As we all know, in view of the characteristics of industrial control security defense, the accuracy and speed of the selection strategy are particularly critical, which requires that the selected evolutionary algorithm not only solve the problem of convergence accuracy but also solve the problem of convergence speed, and consider the impact of population size. However, the previous evolutionary algorithms seem to focus on solving one of the problems, and they do not consider the effect of population size, because their tests are all carried out under the premise that the population size remains unchanged [7], while RODE considers the effect of population size. At the same time, reinforcement learning and opposition-based learning are also used to solve the problems of convergence speed and convergence accuracy, respectively. Furthermore, we verify the effectiveness of RODE at different population sizes through the above two sets of experiments.

Last but not least, in the second experiment, comparing RLDE and RODE in Figure 10, that is, when the population is 200, the performance of RODE and RLDE is almost the same, indicating that RODE has played a role in reinforcement learning. Comparing RLDE and RODE in Figure 11, that is, when the population is 10, the effect of RODE is much higher than that of RODE, because RODE has the effect of opposition-based learning at this time.
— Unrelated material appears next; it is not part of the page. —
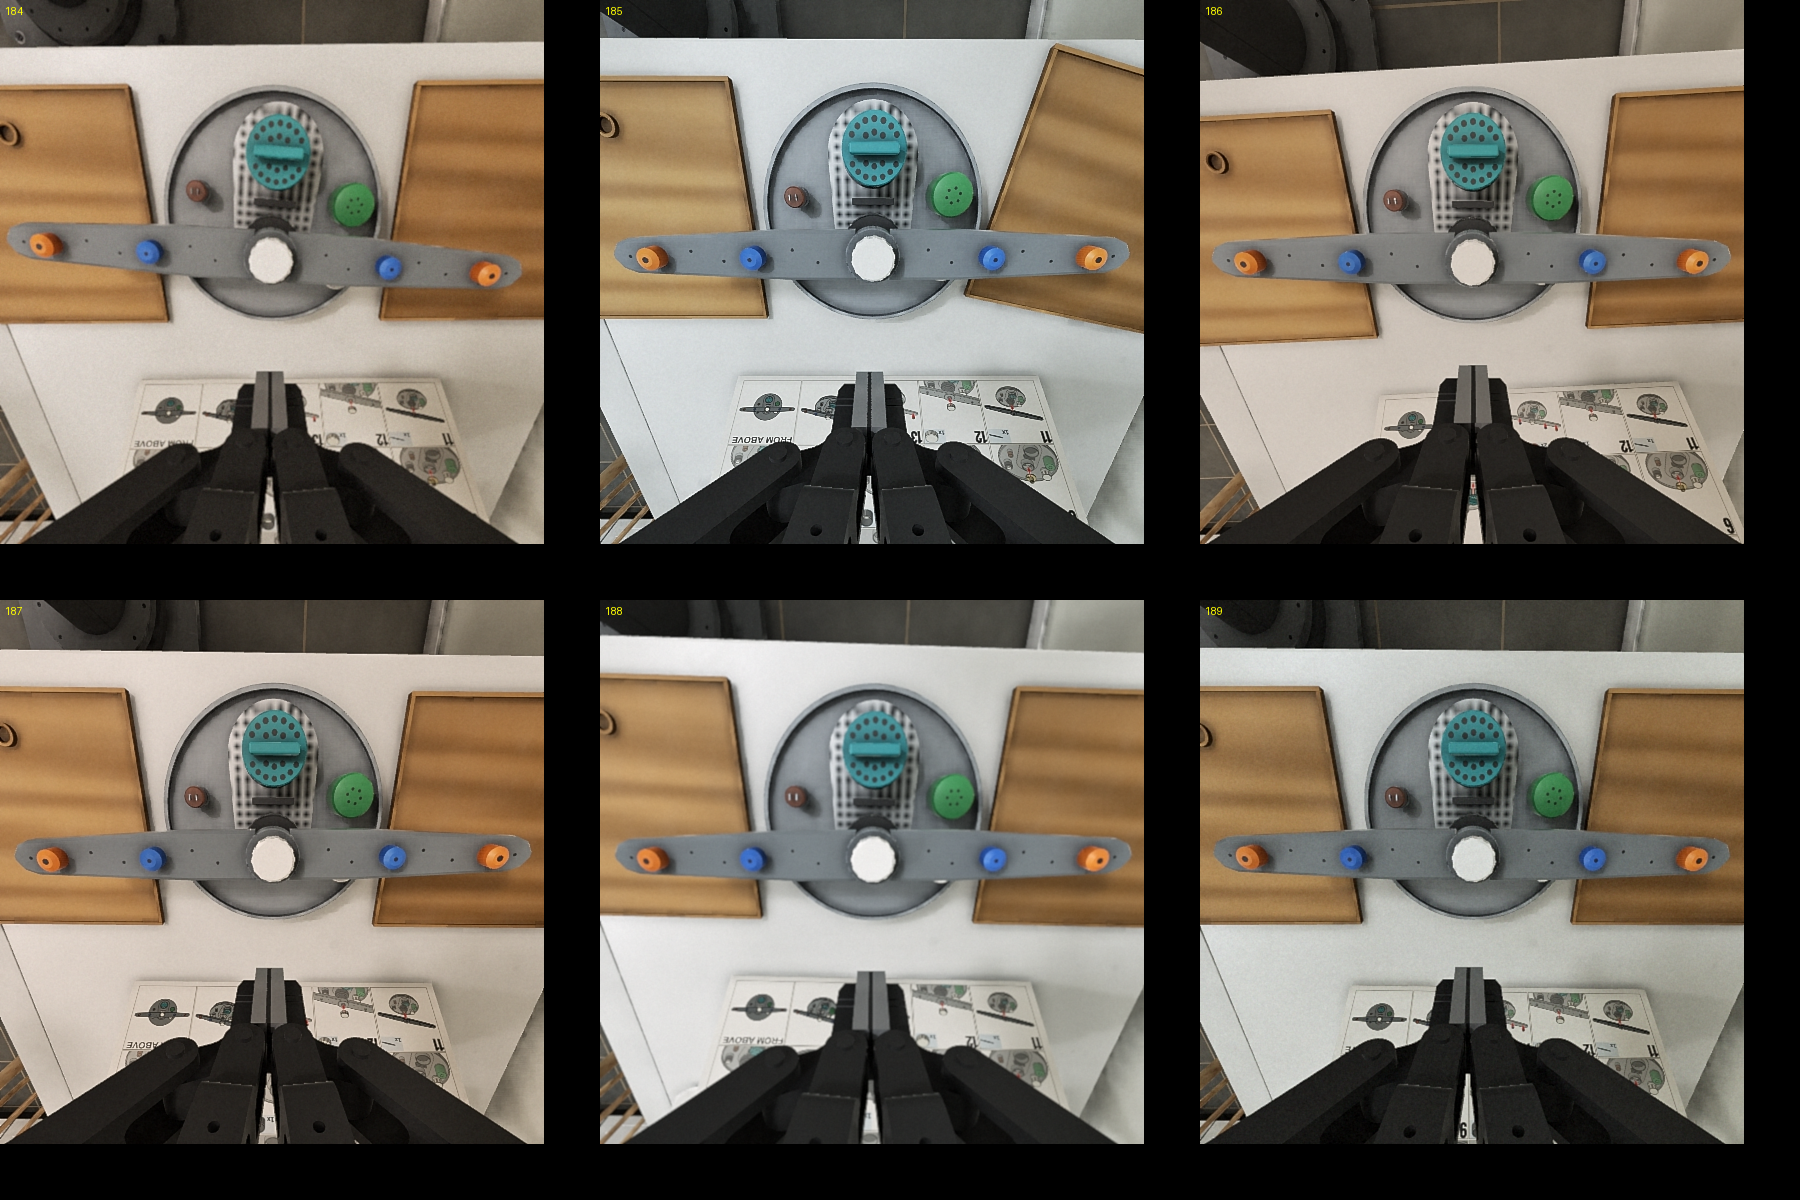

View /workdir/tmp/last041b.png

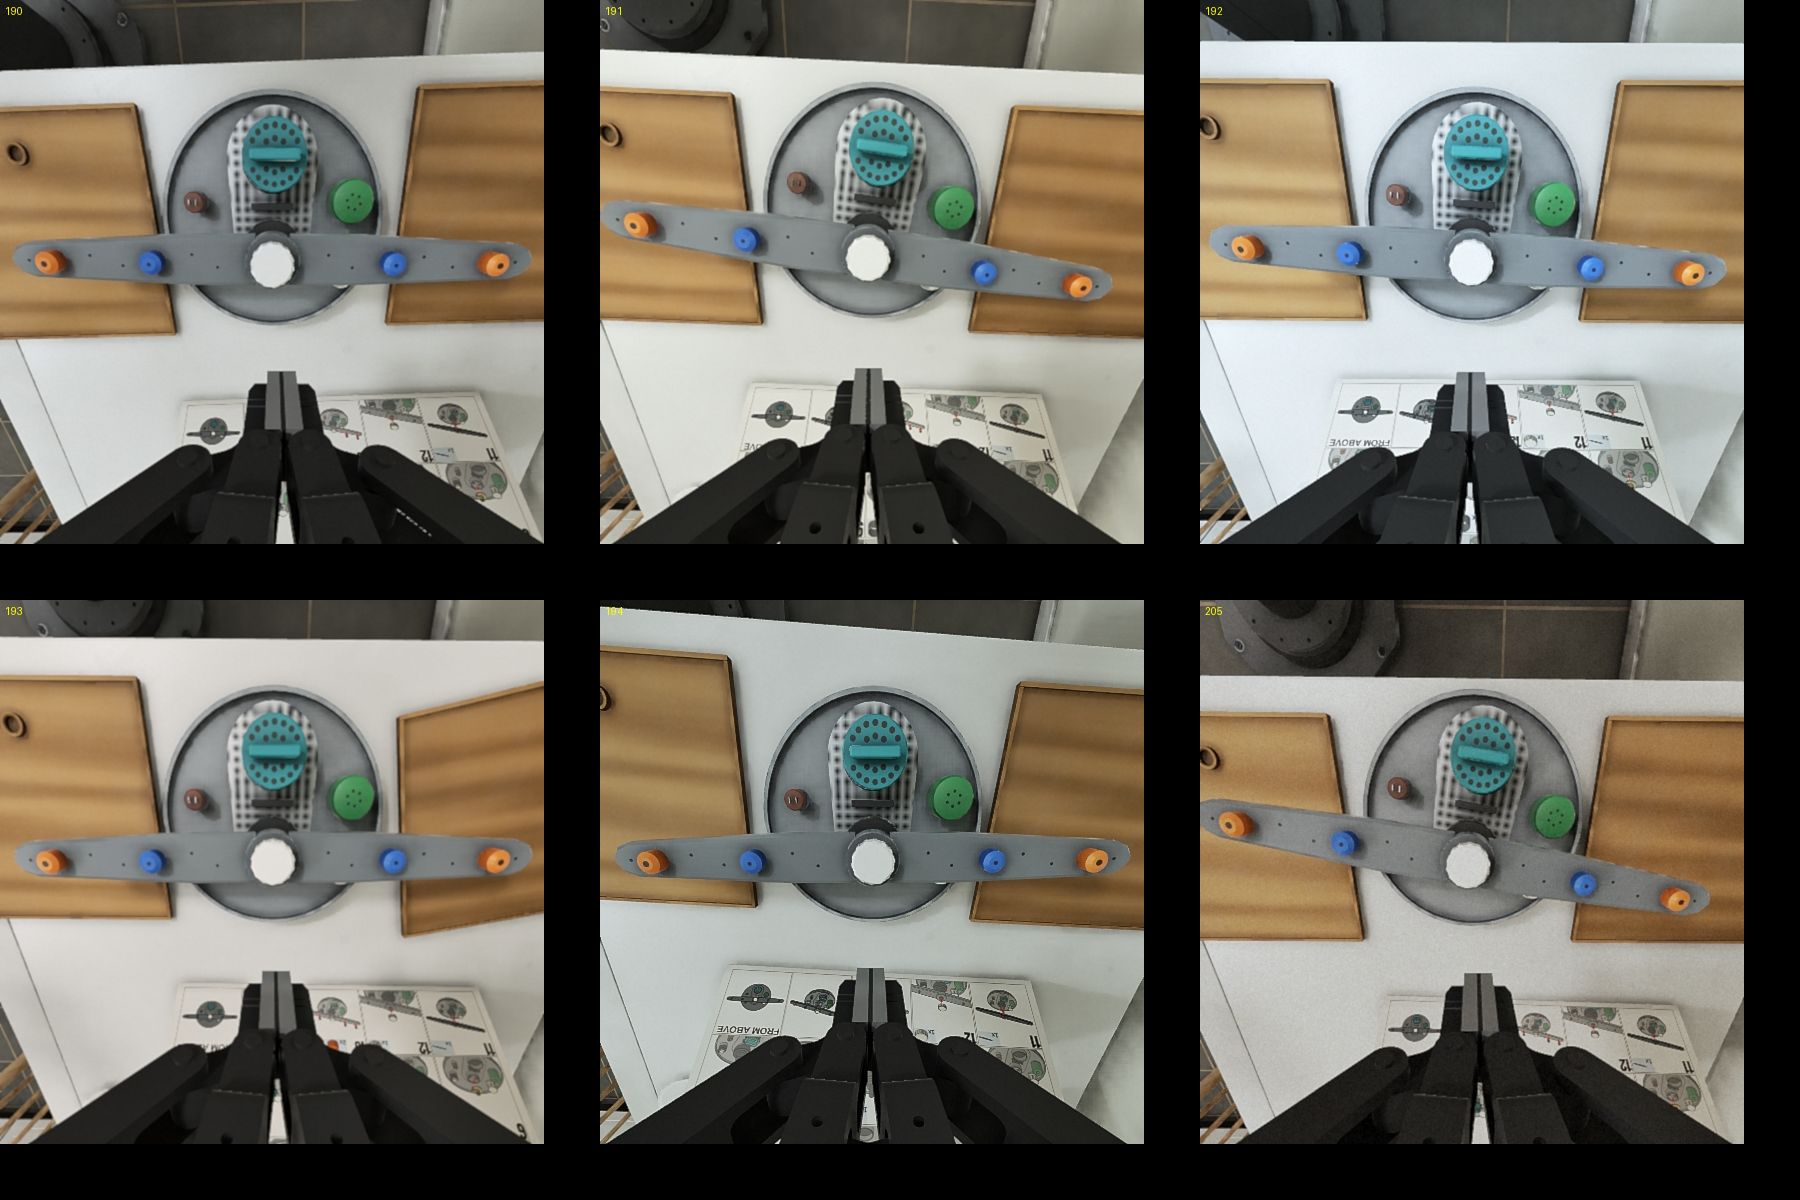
So, we have reason to believe that RODE greatly improves the performance of the DE algorithm, and our method also provides a good idea for improving other evolutionary algorithms.

7. Conclusions

The scientific deployment of security strategies is the key to reducing the risk of ICS being attacked. In this paper, a differential evolution algorithm based on reinforcement learning and opposition-based learning is proposed to obtain the optimal security strategy by combining fitness functions. First, a Bayesian attack graph is used to model the potential attack paths of the industrial control system. Then, we calculate the attack benefit of each node and the cost of implementing the security strategy, and we build a fitness function based on the attack benefit and security cost. The fitness function can effectively evaluate the value of the selected solution. Finally, the RODE algorithm is used to select the security strategy scheme. The RODE algorithm is suitable for populations of various sizes. When the population size is large enough, the reinforcement learning in RODE can speed up the convergence rate; when the population size is relatively small, the opposition-based learning in RODE can increase the diversity of the population, thereby improving the ability to jump out of the local optimal solution and avoid the situation of premature convergence. A simplified water distribution system is used to validate the RODE algorithm. The experimental results show that the algorithm has better robustness than other algorithms of the same type, and it can find the optimal security strategy accurately and quickly. At present, our research is suitable for policy construction before the attack to minimize the loss of the attack, but it still has great shortcomings in dealing with the dynamic attack problem. To this end, in the future, we work on combining the RODE algorithm with policy selection in the face of dynamic attacks.